7. Not planning data in advance

Data can’t be a last-minute fix. It can take months to identify gaps in data and then research to fill in the gaps, clean data and plan your campaign. If you plan to use media partnerships to reach specific sectors, these are likely to also take months to set up.

8. Lack of skilled people

Managing data is a skilled discipline – it requires experience in managing data research firms, working with database providers, and knowing how the data needs to be structured within your marketing tech stack. Plus you need a very strong attention to detail. Good data marketers can think strategically and are highly analytical. Many marketing teams lack these skills.

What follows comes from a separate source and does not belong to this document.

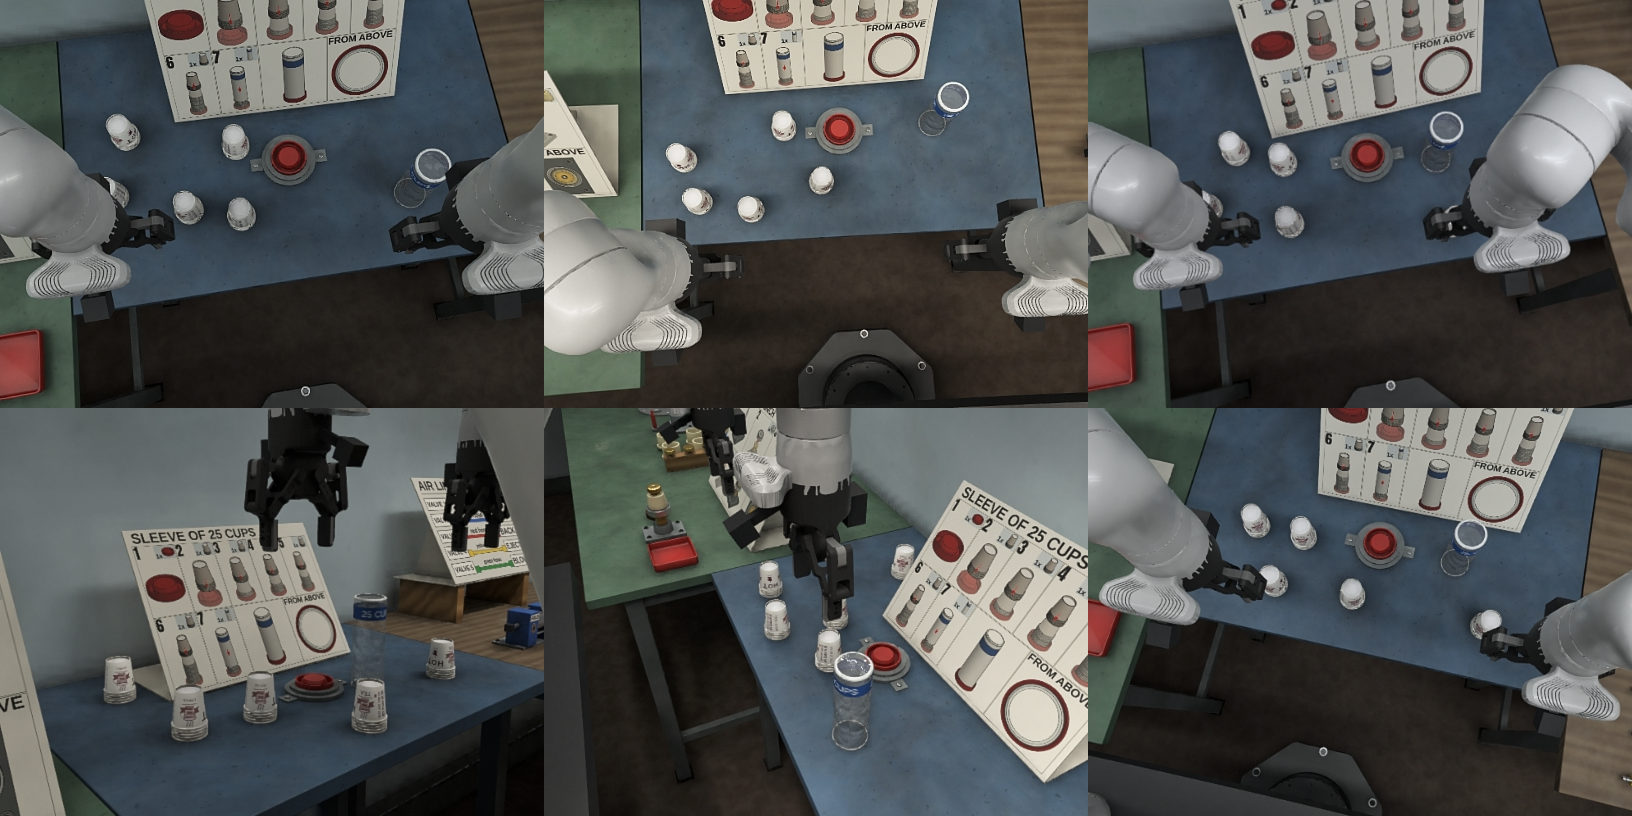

9. Not tracking engagement

Watch your email analytics to check the quality of the data you have. You should have over 97% deliverability. Open rates should be 15%+, click-through rates should be 1.5%+ and click-to-open rates should be 8%+. If they are lower the data might be poor quality.

Limit emails to any individual to no more than twice a week, even if it is for different events. If you run multiple events, you need to have a single database and co-ordinate activity across campaigns.

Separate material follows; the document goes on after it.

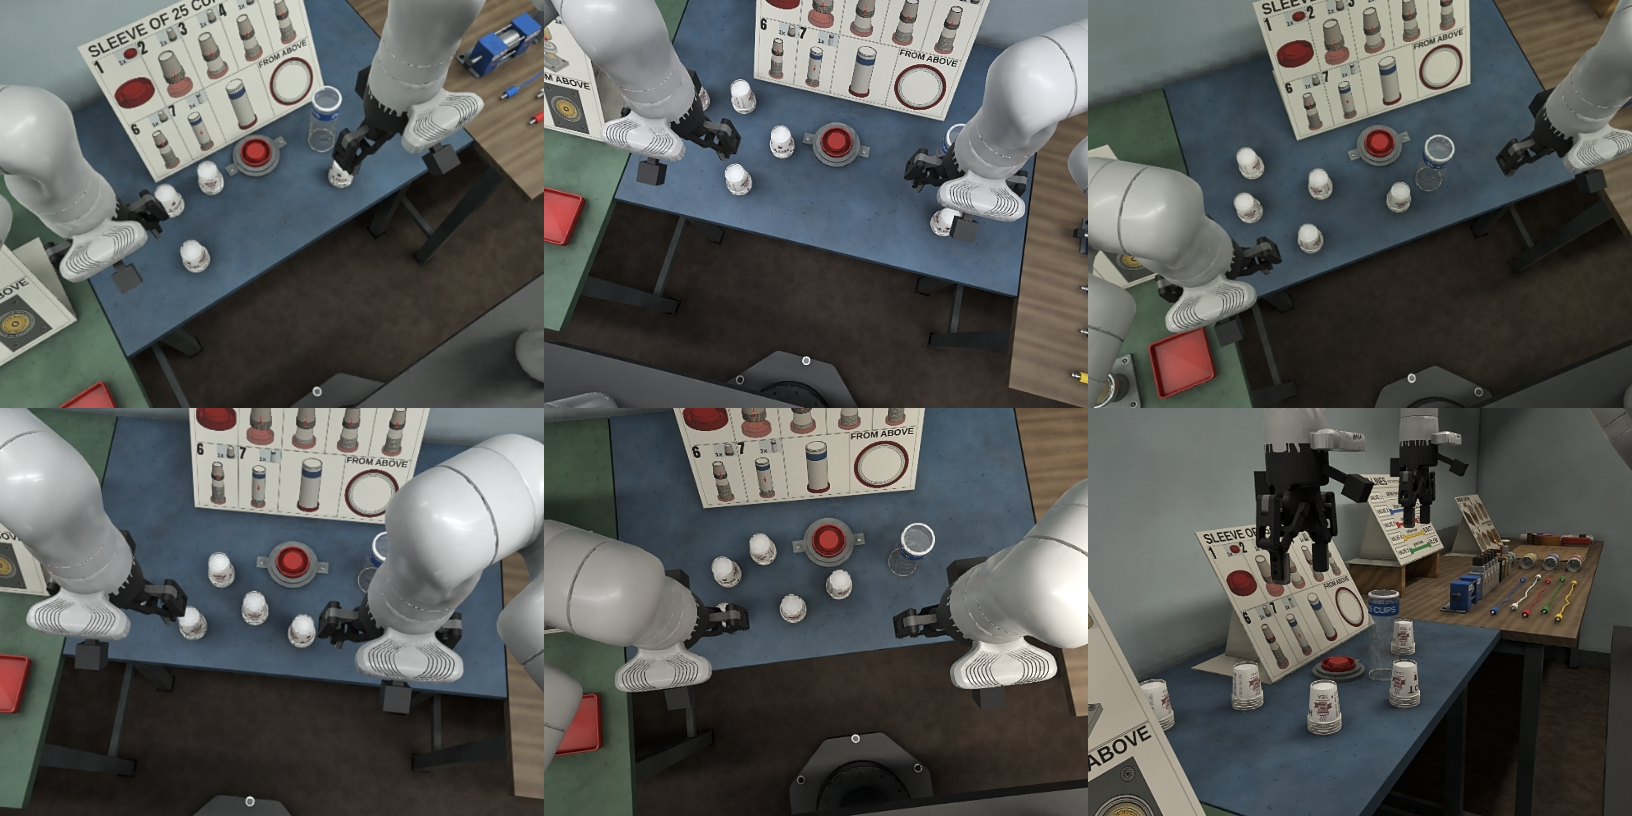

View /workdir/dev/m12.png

10. Misdirected compliance efforts

Many publishers focused their GDPR efforts on the datasets they are using for email marketing, particularly attempting to collect consent from all of the people they wanted to email. The reality is that GDPR itself did not change the rules about who can be emailed with or without opt-in (there are separate pieces of regulation in each EU member state that define that). In B2B markets, depending on the country, prior opt-in is not always required for email, so attempting to collect it for all contacts before contacting them is likely to be overly cautious and is likely to kill your marketing effectiveness, especially for events that require large datasets in niche markets.

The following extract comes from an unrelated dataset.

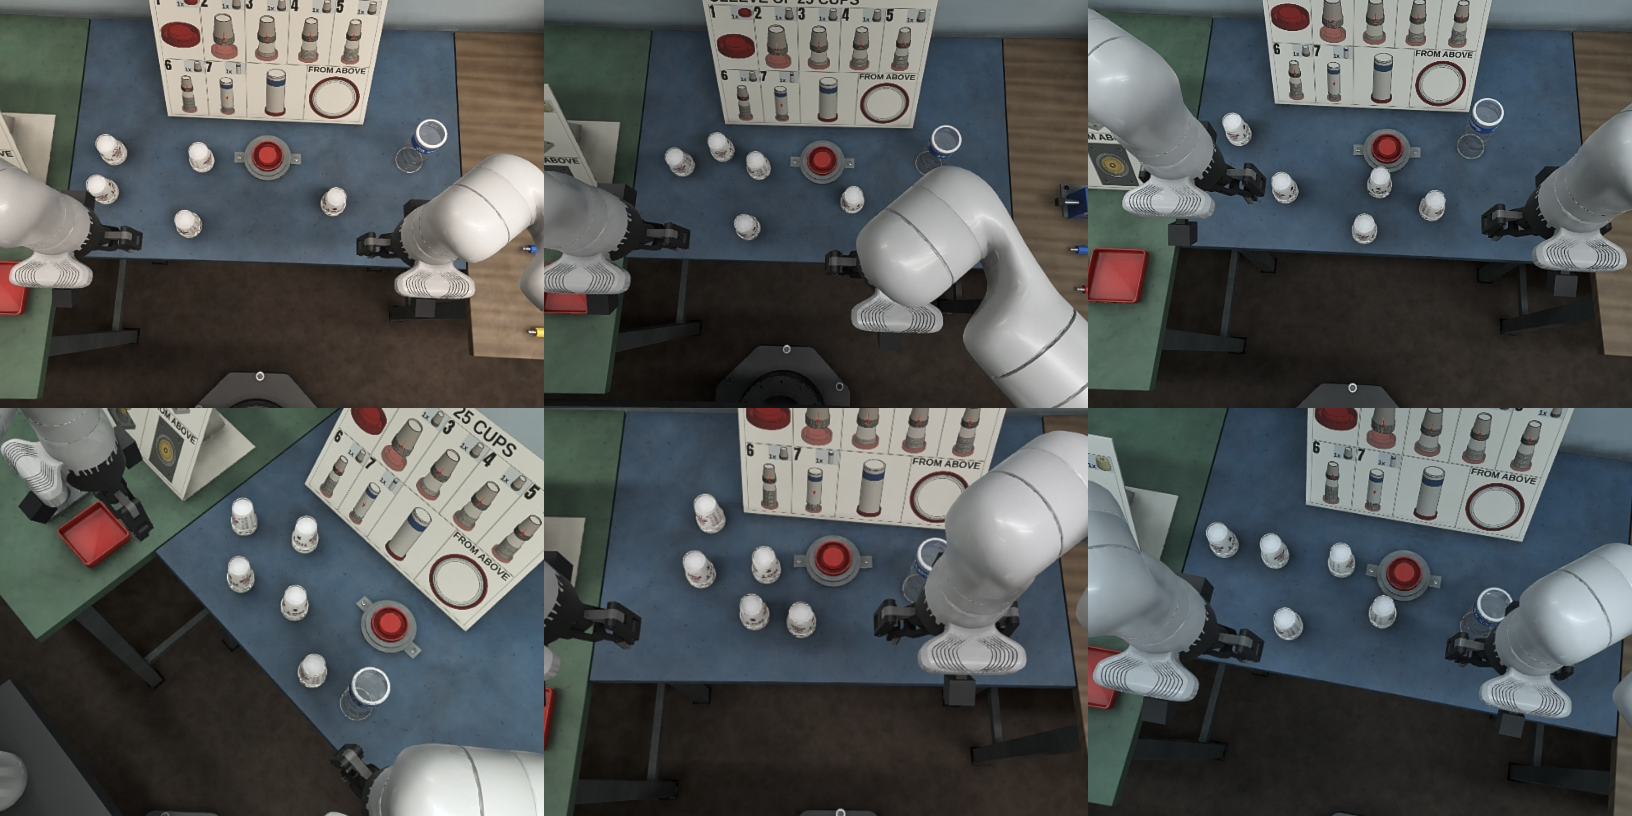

But do keep an eye on current regulations and any possible future changes to ensure you don’t fall foul of the law for countries where consent or opt-in is required and where it is required, do ensure that you are collecting and recording it in the correct way. These considerations should be built in to how your database is configured and managed, and a specialist with the required compliance knowledge is essential in getting this set up correctly.

If you are an events business leader, these are the questions you should be asking your head of marketing:

  • How many relevant records do we have on our database for marketing our event(s)? Do we have enough based on our event targets?
  • How clean and up to date are our database records, especially those most important to us? Can we do targeted messaging based on how the data can be segmented in our database? What segments can we identify?
  • Is our website set up to capture good, new names to add to the database, with the right permissions?
  • Do we use a research firm to collect data in most important audience groups?
  • Do we have access to a database provider to find large volumes of data fast?
  • Do we have the required skills and resources in-house to manage our database well?
  • What is our plan to invest in improving our database?

Data quality is far more important than choice of CRM. You can use a basic, free CRM and still get good results if you have a large enough, clean, well segmented database.

We have worked with many event organisers on their marketing databases – and have always found that time invested on cleaning up, expanding and structuring the database well has always delivered a strong ROI!